分手之后我有几次梦到过王源,梦见她在我耳朵边,用低低地声音向我倾诉,说她有多么不快乐。那些梦就像是黑色墙壁上的一个洞,穿过去仍然是黑暗,看不见尽头,也不知道该怎样回头。

我也不知道该怎样向王源说起这些梦。

葬礼之后王源请我去她家吃饭,算是答谢我为葬礼帮忙,她这么说。另外,她说,我有个故事要告诉你。

那是个关于死海的故事,我一直记得很清楚,她说。我能看出来她已经喝的有点多了,眼神已经变得朦胧,说话时的手势也明显地多了起来。

那年我12岁,那是我们第四次或者第五次搬家,她说,要从秦岭穿过去,到四川的一个什么地方。那时候的秦岭还没有修什么隧道,所以火车走的很慢,沿着山势上上下下,而且经常走走停停,让别的什么车先过。

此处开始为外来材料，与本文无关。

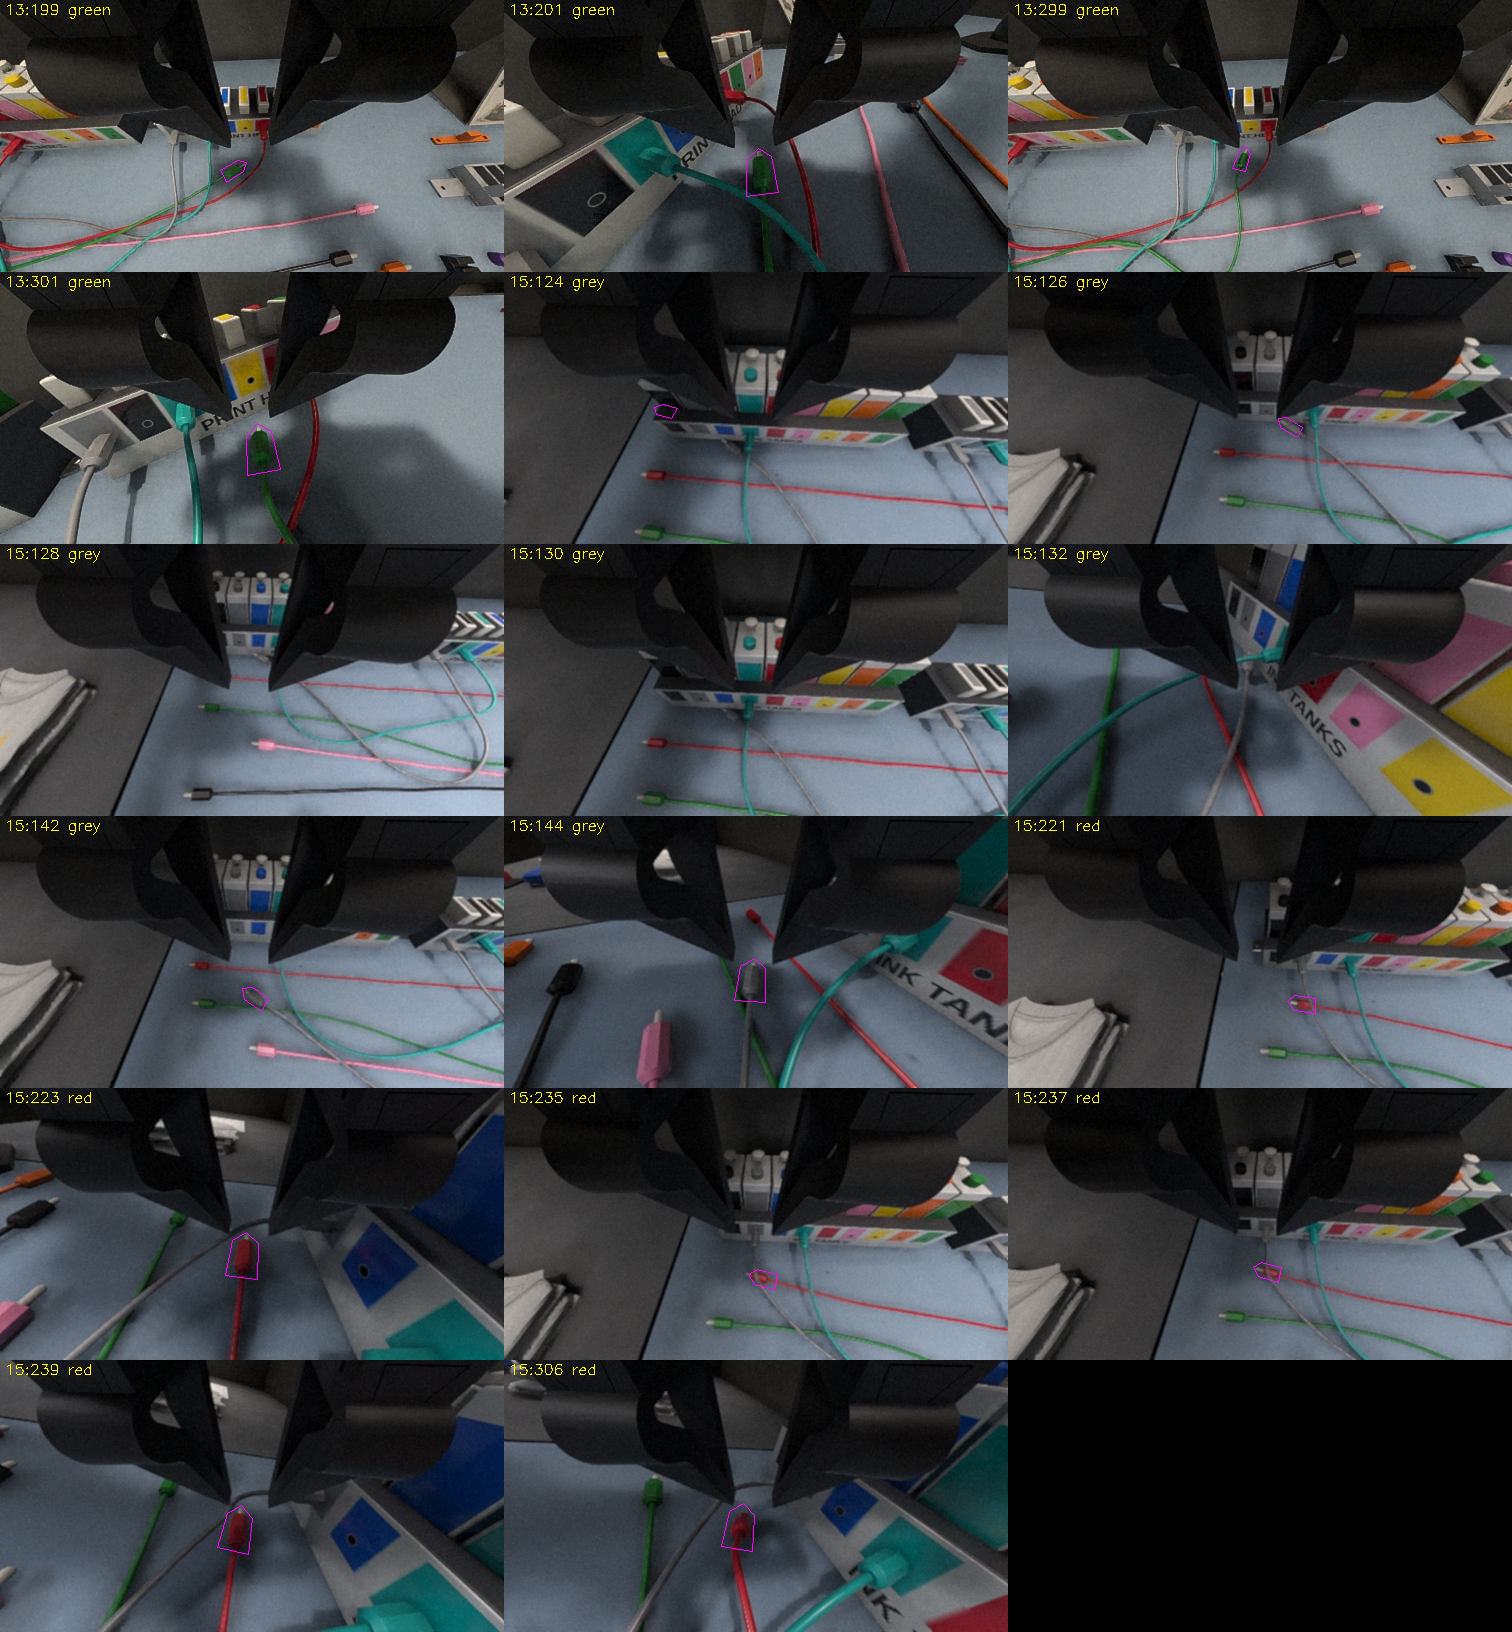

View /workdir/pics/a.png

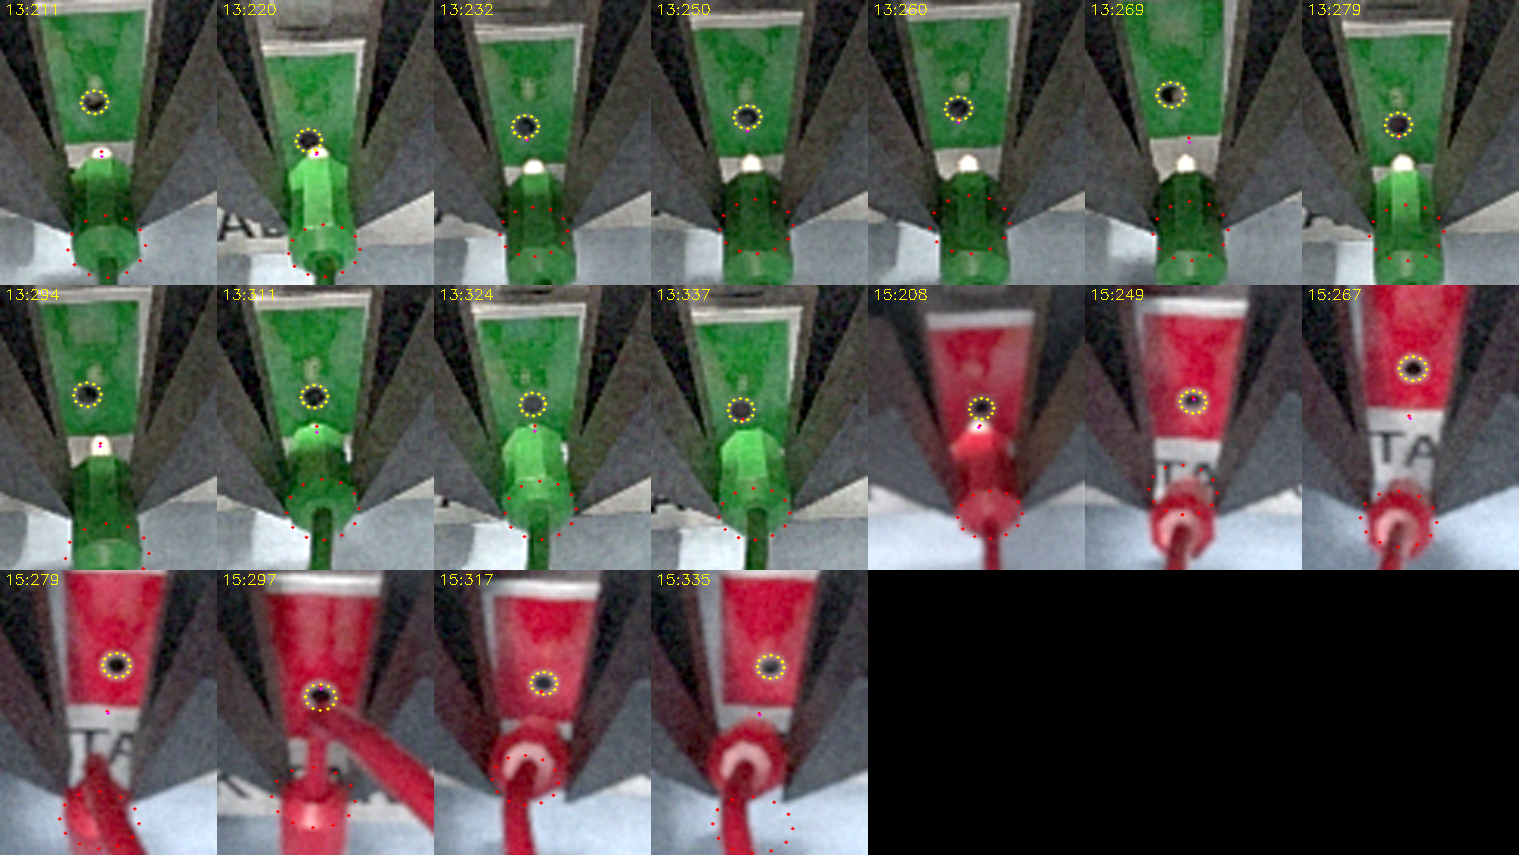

不过因为是地质局工作的原因,我和爸爸可以有卧铺,所以这样的火车其实也不算是太幸苦。我喜欢睡在上铺,躲在最上面的角落里,别的人看不见你。我记得那天半夜的时候我突然就醒过来了,火车停着,窗户外面有几盏昏黄昏黄的路灯,应该是在一个什么车站,很小的站台。而且一定是很晚了,周围都是打鼾的声音,还有那种典型的火车才有的味道。然后我就听见有一个人唱歌的声音,那声音是突然出现的,而且应该就在车厢里面。声音非常非常地低沉,真的是低沉到我没法形容。是一个老人的声音,唱的什么我听不清,但是那个旋律,那个音调,就像是在祈祷,就像是因为生活的不幸而向某种事物祈祷。那个时候我就呆呆地听着,一动也不敢动,就好像空气中的任何变化都会打断这个唱歌的声音,就是那种敏感和脆弱的感觉。

她停下来,端起酒杯喝了一口,然后举着酒杯盯着里面剩下的小半杯酒,看了好一会儿。然后她说,你知道吗?这瓶酒是我爸特意留着的,说是要等我结婚后和他女婿一起喝。虽然我的婚也结了,却也始终没赶上机会喝,没想到,她停下来看了我一眼,不过,你也算是半个女婿吧。

我没说话,我想在这种时候我最好还是不说话,我在等她接着说她的故事。

那个老人唱歌的声音一直没停,慢慢地我的脑子就空了,感觉就是一片空白,我忘了我在什么地方,也不知道过了多长时间,反正就是一片空白,就好像脑子完完全全停止了,自我彻底地消失了。直到车轮动了一下才把我惊醒,真的是被惊醒的。那一瞬间我还是根本想不起来我是在什么地方。但是有一种特别奇妙的感觉,就好像是我的一生已经过完了,现在是一个完完全全新的现实世界,头脑异常地清醒。那个唱歌的声音已经没有了,周围还是一片打鼾的声音,还是同样的火车的味道。然后我看了看窗户外面,路灯慢慢地闪过。在站台的最后我看见这个车站的名字,叫死海。

然后呢?我问。

没有然后了,王源说,她的神态正在变得正常,酒精正在消解,眼神恢复到一如既往的清澈。只不过那天夜里我突然就明白了一个道理,她接着说,就是不管你经过多少个车站,换过多少个城市,住过多少个房间,最终能在你心里留下来的,恐怕也不过是那么一段最模糊和最脆弱的声音。

这恐怕是你的幻觉吧,这是我当时能说出的唯一一句话。